Écotourisme au Gabon : ambitions et défis de la stratégie nationale

Le 29 juin 2026, à Libreville, le gouvernement gabonais a dévoilé sa Stratégie nationale de valorisation du tourisme durable et de l’artisanat. L’objectif affiché : diversifier l’économie nationale pour préparer l’après-pétrole et positionner le Gabon comme une destination écotouristique de premier plan.
Sur le papier, le pays possède des atouts indéniables. Avec 88 % de son territoire recouvert par la forêt équatoriale, 800 kilomètres de littoral préservé et treize parcs nationaux, les ressources naturelles sont exceptionnelles. Les réserves de faune de Loango et les paysages de l’Ivindo attirent déjà les amateurs de nature sauvage. Mais au-delà du potentiel, le Gabon mise aussi sur son profil de pionnier environnemental, grâce à ses obligations bleues et vertes, pour séduire des investisseurs internationaux.
Les obstacles à surmonter
Transformer ces richesses en filière économique viable nécessite de résoudre plusieurs problèmes structurels. Le premier concerne les infrastructures : l’accès aux sites majeurs comme Lambaréné, Mayumba ou la Lopé reste difficile, souvent à cause de l’état des routes.

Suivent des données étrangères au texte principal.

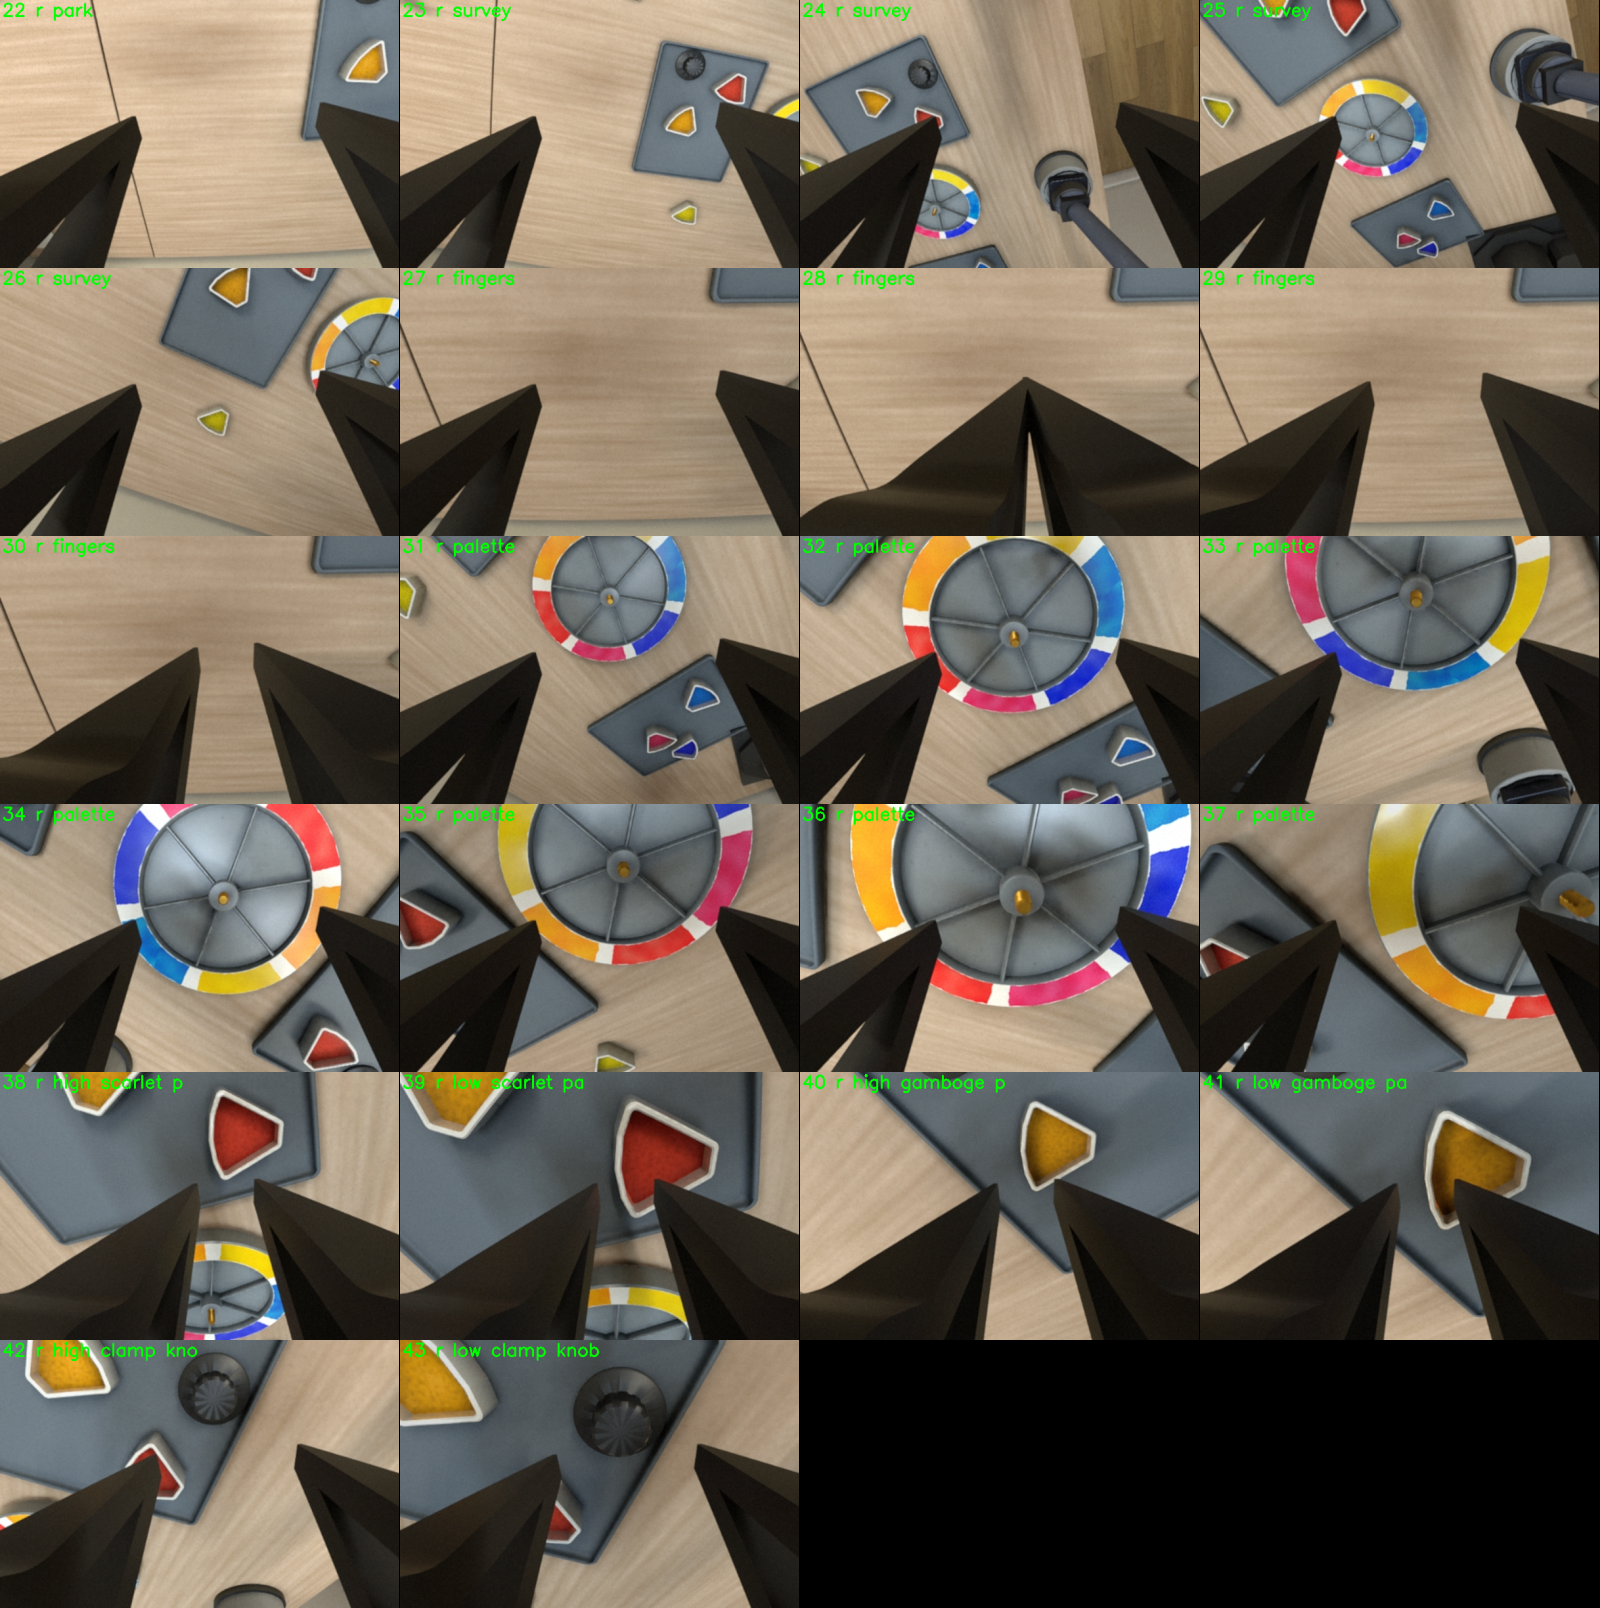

Le deuxième frein est le coût. Entre les tarifs aériens élevés et l’absence de liaisons domestiques abordables, le Gabon demeure une destination chère, réservée à un tourisme de niche.
Enfin, le volet humain est crucial. Un tourisme haut de gamme exige des standards d’accueil et d’hôtellerie irréprochables, ainsi qu’une valorisation de l’artisanat local. Cela passe par une formation professionnelle continue et ambitieuse.
De la vision à la réalisation
Le Gabon possède les atouts naturels de ses ambitions. Il lui faut désormais bâtir les fondations logistiques et humaines pour les exploiter. Pour que cette stratégie ne reste pas lettre morte, l’État doit privilégier l’exécution concrète plutôt que la communication. Des partenariats public-privé attractifs sont indispensables pour financer routes, hébergements et structuration des compétences locales. Si l’action suit la vision, l’écotourisme pourrait devenir le moteur de l’économie post-pétrolière.